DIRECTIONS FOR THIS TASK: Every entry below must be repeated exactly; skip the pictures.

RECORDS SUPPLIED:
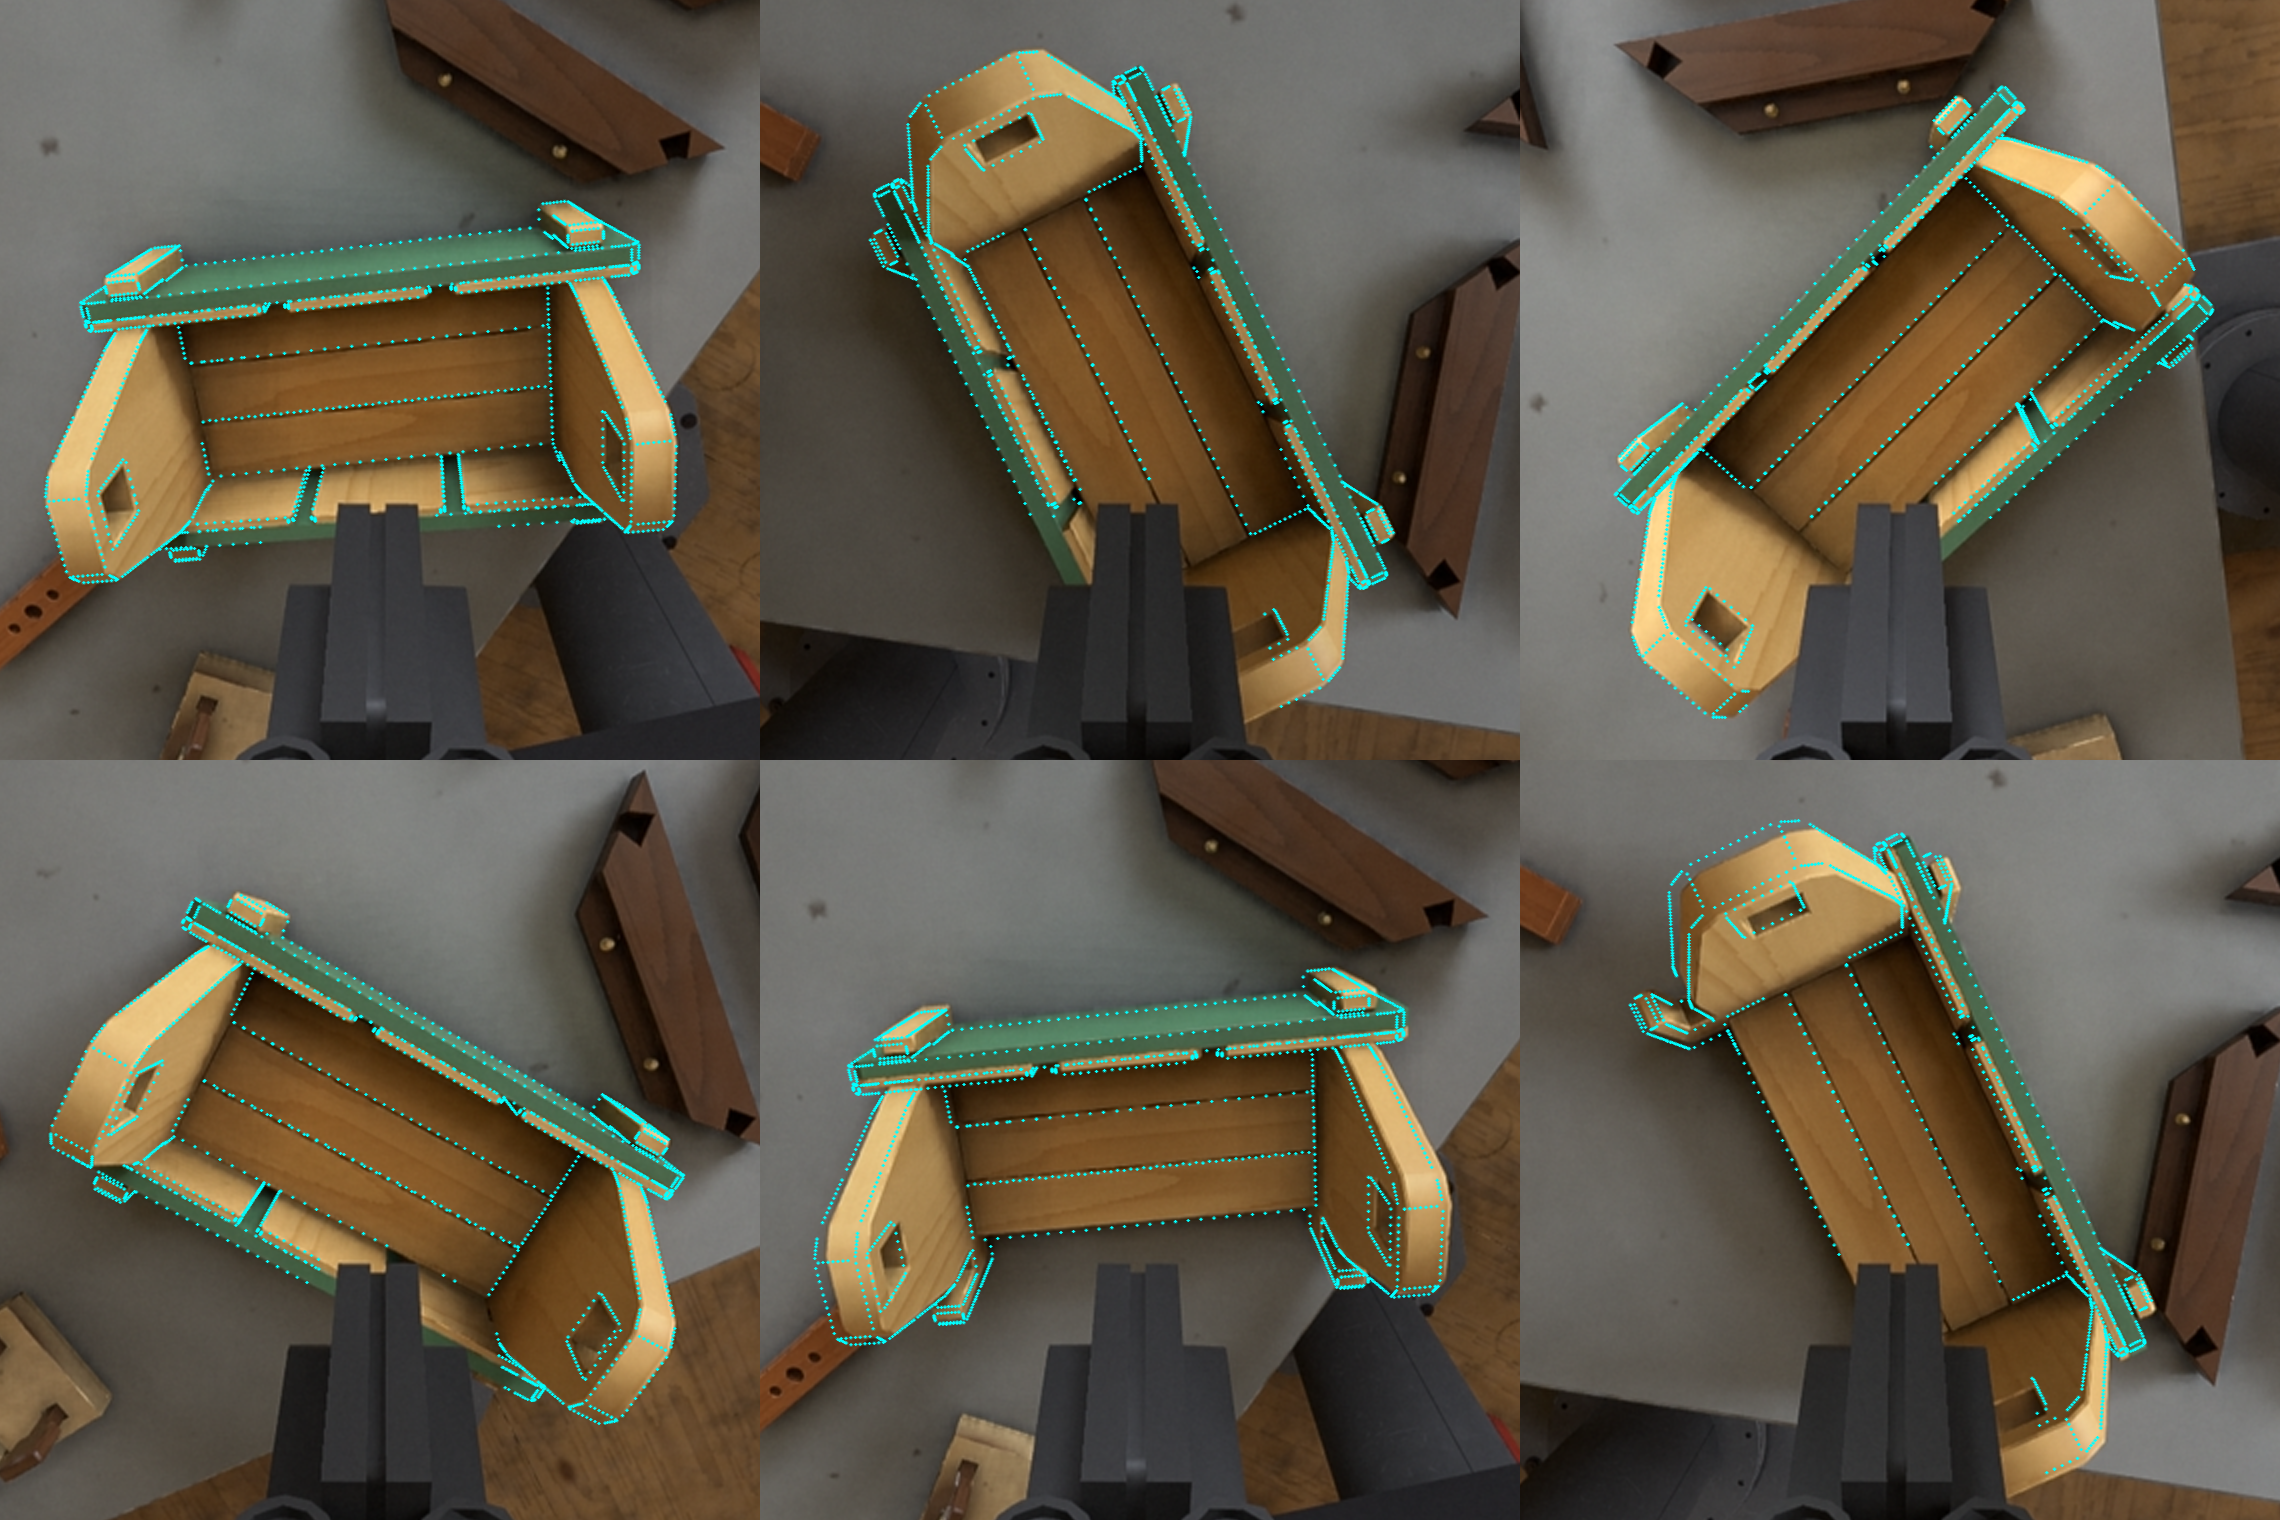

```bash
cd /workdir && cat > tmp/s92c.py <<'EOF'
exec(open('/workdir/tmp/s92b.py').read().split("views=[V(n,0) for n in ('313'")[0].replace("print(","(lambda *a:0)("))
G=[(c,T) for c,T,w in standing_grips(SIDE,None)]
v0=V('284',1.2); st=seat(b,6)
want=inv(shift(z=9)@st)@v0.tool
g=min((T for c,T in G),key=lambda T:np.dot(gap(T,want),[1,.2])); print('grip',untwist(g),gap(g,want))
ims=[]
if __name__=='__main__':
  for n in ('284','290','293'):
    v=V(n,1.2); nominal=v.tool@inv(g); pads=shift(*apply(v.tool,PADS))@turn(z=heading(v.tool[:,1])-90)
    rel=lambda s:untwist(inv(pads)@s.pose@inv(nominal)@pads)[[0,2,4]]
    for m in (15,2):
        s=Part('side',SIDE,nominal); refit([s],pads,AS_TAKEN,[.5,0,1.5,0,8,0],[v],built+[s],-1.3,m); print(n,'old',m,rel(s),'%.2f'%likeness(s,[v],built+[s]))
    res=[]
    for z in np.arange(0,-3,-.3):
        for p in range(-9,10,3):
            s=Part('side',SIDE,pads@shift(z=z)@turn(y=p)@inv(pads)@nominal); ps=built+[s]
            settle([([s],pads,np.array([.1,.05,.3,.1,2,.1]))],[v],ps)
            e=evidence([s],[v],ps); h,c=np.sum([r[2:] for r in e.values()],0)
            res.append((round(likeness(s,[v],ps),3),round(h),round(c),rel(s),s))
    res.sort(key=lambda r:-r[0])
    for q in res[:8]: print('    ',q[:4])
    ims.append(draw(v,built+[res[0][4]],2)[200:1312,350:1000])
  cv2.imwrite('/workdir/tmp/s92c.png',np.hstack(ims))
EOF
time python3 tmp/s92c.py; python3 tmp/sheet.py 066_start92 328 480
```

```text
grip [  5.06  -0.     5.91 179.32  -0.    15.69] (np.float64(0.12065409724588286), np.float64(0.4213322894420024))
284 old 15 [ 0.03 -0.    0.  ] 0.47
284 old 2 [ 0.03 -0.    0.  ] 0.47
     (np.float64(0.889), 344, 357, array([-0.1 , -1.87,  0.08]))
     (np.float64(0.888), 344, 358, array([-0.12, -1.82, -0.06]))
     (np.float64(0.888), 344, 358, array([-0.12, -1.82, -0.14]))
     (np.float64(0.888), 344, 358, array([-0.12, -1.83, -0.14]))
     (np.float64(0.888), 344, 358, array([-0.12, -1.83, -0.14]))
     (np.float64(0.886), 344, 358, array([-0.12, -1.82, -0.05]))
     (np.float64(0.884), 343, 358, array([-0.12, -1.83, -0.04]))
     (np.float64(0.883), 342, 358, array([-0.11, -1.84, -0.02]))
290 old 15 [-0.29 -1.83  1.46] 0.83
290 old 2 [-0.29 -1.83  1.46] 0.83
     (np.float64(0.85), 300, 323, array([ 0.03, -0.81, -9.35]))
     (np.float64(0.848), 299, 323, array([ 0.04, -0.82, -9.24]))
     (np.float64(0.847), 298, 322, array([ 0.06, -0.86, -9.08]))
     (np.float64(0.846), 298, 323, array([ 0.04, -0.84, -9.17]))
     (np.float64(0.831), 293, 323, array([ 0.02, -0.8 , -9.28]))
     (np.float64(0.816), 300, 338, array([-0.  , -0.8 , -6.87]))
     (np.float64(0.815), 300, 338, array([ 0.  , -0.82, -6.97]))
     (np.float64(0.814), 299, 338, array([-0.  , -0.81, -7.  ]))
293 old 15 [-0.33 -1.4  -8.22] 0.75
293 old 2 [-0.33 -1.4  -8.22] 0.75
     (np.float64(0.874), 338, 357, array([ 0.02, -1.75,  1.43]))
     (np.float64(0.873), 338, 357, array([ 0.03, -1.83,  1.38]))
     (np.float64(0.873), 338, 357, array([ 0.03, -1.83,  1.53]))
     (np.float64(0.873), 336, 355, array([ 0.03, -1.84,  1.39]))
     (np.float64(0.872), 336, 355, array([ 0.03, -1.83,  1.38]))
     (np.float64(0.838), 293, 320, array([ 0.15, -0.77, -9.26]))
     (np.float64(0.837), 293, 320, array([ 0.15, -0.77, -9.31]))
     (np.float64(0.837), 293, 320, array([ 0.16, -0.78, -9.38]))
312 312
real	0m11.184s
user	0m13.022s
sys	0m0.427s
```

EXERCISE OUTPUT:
```bash
cd /workdir && cat > tmp/s92c.py <<'EOF'
exec(open('/workdir/tmp/s92b.py').read().split("views=[V(n,0) for n in ('313'")[0].replace("print(","(lambda *a:0)("))
G=[(c,T) for c,T,w in standing_grips(SIDE,None)]
v0=V('284',1.2); st=seat(b,6)
want=inv(shift(z=9)@st)@v0.tool
g=min((T for c,T in G),key=lambda T:np.dot(gap(T,want),[1,.2])); print('grip',untwist(g),gap(g,want))
ims=[]
if __name__=='__main__':
  for n in ('284','290','293'):
    v=V(n,1.2); nominal=v.tool@inv(g); pads=shift(*apply(v.tool,PADS))@turn(z=heading(v.tool[:,1])-90)
    rel=lambda s:untwist(inv(pads)@s.pose@inv(nominal)@pads)[[0,2,4]]
    for m in (15,2):
        s=Part('side',SIDE,nominal); refit([s],pads,AS_TAKEN,[.5,0,1.5,0,8,0],[v],built+[s],-1.3,m); print(n,'old',m,rel(s),'%.2f'%likeness(s,[v],built+[s]))
    res=[]
    for z in np.arange(0,-3,-.3):
        for p in range(-9,10,3):
            s=Part('side',SIDE,pads@shift(z=z)@turn(y=p)@inv(pads)@nominal); ps=built+[s]
            settle([([s],pads,np.array([.1,.05,.3,.1,2,.1]))],[v],ps)
            e=evidence([s],[v],ps); h,c=np.sum([r[2:] for r in e.values()],0)
            res.append((round(likeness(s,[v],ps),3),round(h),round(c),rel(s),s))
    res.sort(key=lambda r:-r[0])
    for q in res[:8]: print('    ',q[:4])
    ims.append(draw(v,built+[res[0][4]],2)[200:1312,350:1000])
  cv2.imwrite('/workdir/tmp/s92c.png',np.hstack(ims))
EOF
time python3 tmp/s92c.py; python3 tmp/sheet.py 066_start92 328 480
```

```text
grip [  5.06  -0.     5.91 179.32  -0.    15.69] (np.float64(0.12065409724588286), np.float64(0.4213322894420024))
284 old 15 [ 0.03 -0.    0.  ] 0.47
284 old 2 [ 0.03 -0.    0.  ] 0.47
     (np.float64(0.889), 344, 357, array([-0.1 , -1.87,  0.08]))
     (np.float64(0.888), 344, 358, array([-0.12, -1.82, -0.06]))
     (np.float64(0.888), 344, 358, array([-0.12, -1.82, -0.14]))
     (np.float64(0.888), 344, 358, array([-0.12, -1.83, -0.14]))
     (np.float64(0.888), 344, 358, array([-0.12, -1.83, -0.14]))
     (np.float64(0.886), 344, 358, array([-0.12, -1.82, -0.05]))
     (np.float64(0.884), 343, 358, array([-0.12, -1.83, -0.04]))
     (np.float64(0.883), 342, 358, array([-0.11, -1.84, -0.02]))
290 old 15 [-0.29 -1.83  1.46] 0.83
290 old 2 [-0.29 -1.83  1.46] 0.83
     (np.float64(0.85), 300, 323, array([ 0.03, -0.81, -9.35]))
     (np.float64(0.848), 299, 323, array([ 0.04, -0.82, -9.24]))
     (np.float64(0.847), 298, 322, array([ 0.06, -0.86, -9.08]))
     (np.float64(0.846), 298, 323, array([ 0.04, -0.84, -9.17]))
     (np.float64(0.831), 293, 323, array([ 0.02, -0.8 , -9.28]))
     (np.float64(0.816), 300, 338, array([-0.  , -0.8 , -6.87]))
     (np.float64(0.815), 300, 338, array([ 0.  , -0.82, -6.97]))
     (np.float64(0.814), 299, 338, array([-0.  , -0.81, -7.  ]))
293 old 15 [-0.33 -1.4  -8.22] 0.75
293 old 2 [-0.33 -1.4  -8.22] 0.75
     (np.float64(0.874), 338, 357, array([ 0.02, -1.75,  1.43]))
     (np.float64(0.873), 338, 357, array([ 0.03, -1.83,  1.38]))
     (np.float64(0.873), 338, 357, array([ 0.03, -1.83,  1.53]))
     (np.float64(0.873), 336, 355, array([ 0.03, -1.84,  1.39]))
     (np.float64(0.872), 336, 355, array([ 0.03, -1.83,  1.38]))
     (np.float64(0.838), 293, 320, array([ 0.15, -0.77, -9.26]))
     (np.float64(0.837), 293, 320, array([ 0.15, -0.77, -9.31]))
     (np.float64(0.837), 293, 320, array([ 0.16, -0.78, -9.38]))
312 312
real	0m11.184s
user	0m13.022s
sys	0m0.427s
```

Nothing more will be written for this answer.